In our study, comprising 23 patients and 49 MRI examinations, HD-GLIO DL predictions demonstrated high agreement (Dice similarity score and HD95) with manual delineations in segmenting grade 4 glioma tumor compartments on multi-parametric MRI. Our data indicate that the HD-GLIO tool could serve as a first step in target volume delineation for radiotherapy, where the computed CE- and NE-compartments would be subsequently assessed by the oncologist, being responsible for the final design of GTV and CTV.

We found a strong correlation to volumetric RANO measures, suggesting HD-GLIO is feasible for MRI-based 3D tumor burden assessment in clinical decision-making as well as in trials.

We also suggest the tumor-compartment growth correlation (longitudinal CE/NE volume ratio) could serve as a prognostic factor for treatment response. An ongoing prospective study is investigating this tumor-compartment growth correlation to validate its prediction for treatment response in larger sample and independent population.

Funding

This research was funded by The Norwegian Cancer Society (grant: 90170), and Klinisk behandlingsforskning i spesialisthelsetjenesten (KLINBEFORSK).

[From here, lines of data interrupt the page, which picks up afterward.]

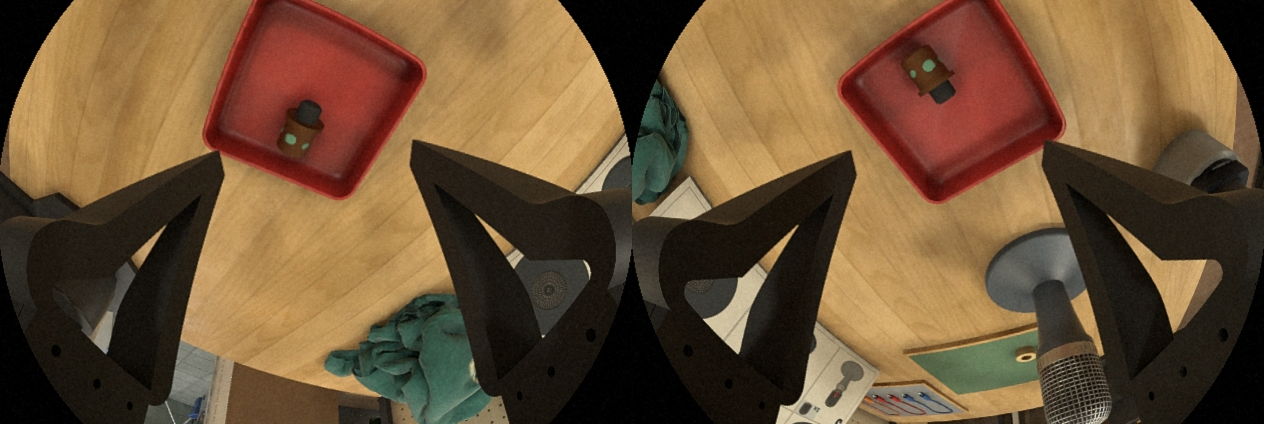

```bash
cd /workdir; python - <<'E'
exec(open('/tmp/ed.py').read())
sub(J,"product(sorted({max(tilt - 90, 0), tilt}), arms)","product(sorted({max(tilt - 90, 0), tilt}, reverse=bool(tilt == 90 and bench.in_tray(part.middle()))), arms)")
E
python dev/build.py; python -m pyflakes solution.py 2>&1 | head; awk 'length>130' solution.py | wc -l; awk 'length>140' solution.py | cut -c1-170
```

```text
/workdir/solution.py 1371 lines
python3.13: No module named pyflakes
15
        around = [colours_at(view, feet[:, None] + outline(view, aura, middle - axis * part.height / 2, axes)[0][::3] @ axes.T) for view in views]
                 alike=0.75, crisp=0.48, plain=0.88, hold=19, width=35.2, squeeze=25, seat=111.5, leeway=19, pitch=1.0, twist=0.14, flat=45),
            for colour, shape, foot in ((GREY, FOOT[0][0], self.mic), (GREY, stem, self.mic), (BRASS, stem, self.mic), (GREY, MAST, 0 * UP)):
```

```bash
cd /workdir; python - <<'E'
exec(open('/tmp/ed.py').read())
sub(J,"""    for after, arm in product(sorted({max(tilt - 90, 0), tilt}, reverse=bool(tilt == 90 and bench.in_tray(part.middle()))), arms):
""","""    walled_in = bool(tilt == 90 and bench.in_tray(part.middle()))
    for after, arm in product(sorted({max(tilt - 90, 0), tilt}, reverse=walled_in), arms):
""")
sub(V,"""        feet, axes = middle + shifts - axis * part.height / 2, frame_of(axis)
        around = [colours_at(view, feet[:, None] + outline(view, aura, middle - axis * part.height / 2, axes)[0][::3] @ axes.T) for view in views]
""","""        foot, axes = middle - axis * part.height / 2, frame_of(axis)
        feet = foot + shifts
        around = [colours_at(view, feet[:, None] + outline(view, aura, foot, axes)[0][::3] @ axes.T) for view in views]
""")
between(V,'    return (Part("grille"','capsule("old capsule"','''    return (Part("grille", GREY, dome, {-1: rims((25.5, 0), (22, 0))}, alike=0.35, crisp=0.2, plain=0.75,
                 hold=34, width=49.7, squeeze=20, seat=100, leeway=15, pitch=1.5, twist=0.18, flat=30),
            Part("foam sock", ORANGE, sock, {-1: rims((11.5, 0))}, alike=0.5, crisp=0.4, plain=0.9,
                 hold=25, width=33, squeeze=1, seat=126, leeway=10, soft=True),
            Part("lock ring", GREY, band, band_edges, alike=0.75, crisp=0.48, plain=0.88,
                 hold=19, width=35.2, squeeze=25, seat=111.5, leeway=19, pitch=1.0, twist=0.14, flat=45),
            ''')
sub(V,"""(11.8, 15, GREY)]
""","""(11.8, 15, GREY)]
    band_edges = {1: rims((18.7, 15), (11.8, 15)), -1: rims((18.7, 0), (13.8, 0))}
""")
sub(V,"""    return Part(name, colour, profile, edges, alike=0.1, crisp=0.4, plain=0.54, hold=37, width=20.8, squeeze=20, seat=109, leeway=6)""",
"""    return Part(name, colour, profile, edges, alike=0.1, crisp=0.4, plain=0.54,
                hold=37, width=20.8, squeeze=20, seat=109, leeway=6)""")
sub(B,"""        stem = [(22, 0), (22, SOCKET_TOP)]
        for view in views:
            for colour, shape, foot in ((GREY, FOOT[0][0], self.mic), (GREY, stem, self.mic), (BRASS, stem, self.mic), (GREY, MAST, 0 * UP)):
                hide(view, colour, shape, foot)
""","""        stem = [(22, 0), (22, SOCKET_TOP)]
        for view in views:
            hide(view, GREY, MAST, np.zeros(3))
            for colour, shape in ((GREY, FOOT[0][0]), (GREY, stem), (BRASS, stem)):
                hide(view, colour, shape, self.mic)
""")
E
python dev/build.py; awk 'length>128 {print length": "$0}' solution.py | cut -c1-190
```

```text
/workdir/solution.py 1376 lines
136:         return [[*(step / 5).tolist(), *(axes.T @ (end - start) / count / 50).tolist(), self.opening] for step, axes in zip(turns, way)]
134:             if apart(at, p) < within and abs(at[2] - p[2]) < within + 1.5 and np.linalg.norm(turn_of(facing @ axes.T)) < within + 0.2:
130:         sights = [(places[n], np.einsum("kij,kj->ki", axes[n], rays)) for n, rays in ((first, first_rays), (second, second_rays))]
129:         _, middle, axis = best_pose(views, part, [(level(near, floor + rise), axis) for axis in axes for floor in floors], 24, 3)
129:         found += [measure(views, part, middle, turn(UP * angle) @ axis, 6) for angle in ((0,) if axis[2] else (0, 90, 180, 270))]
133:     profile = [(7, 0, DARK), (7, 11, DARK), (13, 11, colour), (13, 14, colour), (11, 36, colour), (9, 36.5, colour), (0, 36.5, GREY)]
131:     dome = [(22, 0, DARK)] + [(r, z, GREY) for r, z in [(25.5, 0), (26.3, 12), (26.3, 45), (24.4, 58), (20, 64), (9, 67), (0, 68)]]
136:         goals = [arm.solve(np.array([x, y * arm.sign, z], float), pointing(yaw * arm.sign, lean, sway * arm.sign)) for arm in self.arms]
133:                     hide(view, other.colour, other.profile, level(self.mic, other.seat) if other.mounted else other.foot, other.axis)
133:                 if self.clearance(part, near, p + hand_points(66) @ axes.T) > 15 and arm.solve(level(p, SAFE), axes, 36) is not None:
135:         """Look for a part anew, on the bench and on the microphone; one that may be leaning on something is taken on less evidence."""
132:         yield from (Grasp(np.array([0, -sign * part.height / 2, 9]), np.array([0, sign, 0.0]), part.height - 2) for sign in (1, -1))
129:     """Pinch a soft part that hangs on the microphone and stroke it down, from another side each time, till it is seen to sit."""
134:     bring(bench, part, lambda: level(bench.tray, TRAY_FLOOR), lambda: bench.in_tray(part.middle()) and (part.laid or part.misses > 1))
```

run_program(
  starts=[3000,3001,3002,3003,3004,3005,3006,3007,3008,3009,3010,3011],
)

Conflicts of interest statement

The authors declare no conflict of interest.

Data Availability Statement

Data cannot be shared publicly because this is sensitive patient data. Data are available from the corresponding authors (MC) as they are approved by the Ethics Committee (approval number 2017/2084/REK) for researchers who meet the criteria for access to confidential data.

Authorship statement

Conceptualization, MHH, MC, and AL; methodology and implementation, MHH and AL.; formal analysis, MHH.; investigation, MHH.; resources, CBR.; data curation, SA, DG, JH, and LO; writing—original draft preparation, MHH.; writing—review and editing, MC and AL.; visualization, MHH and MAR.; supervision, MC and AL.; project administration, MHH.; funding acquisition, MC and DG. All authors have read and agreed to the published version of the manuscript.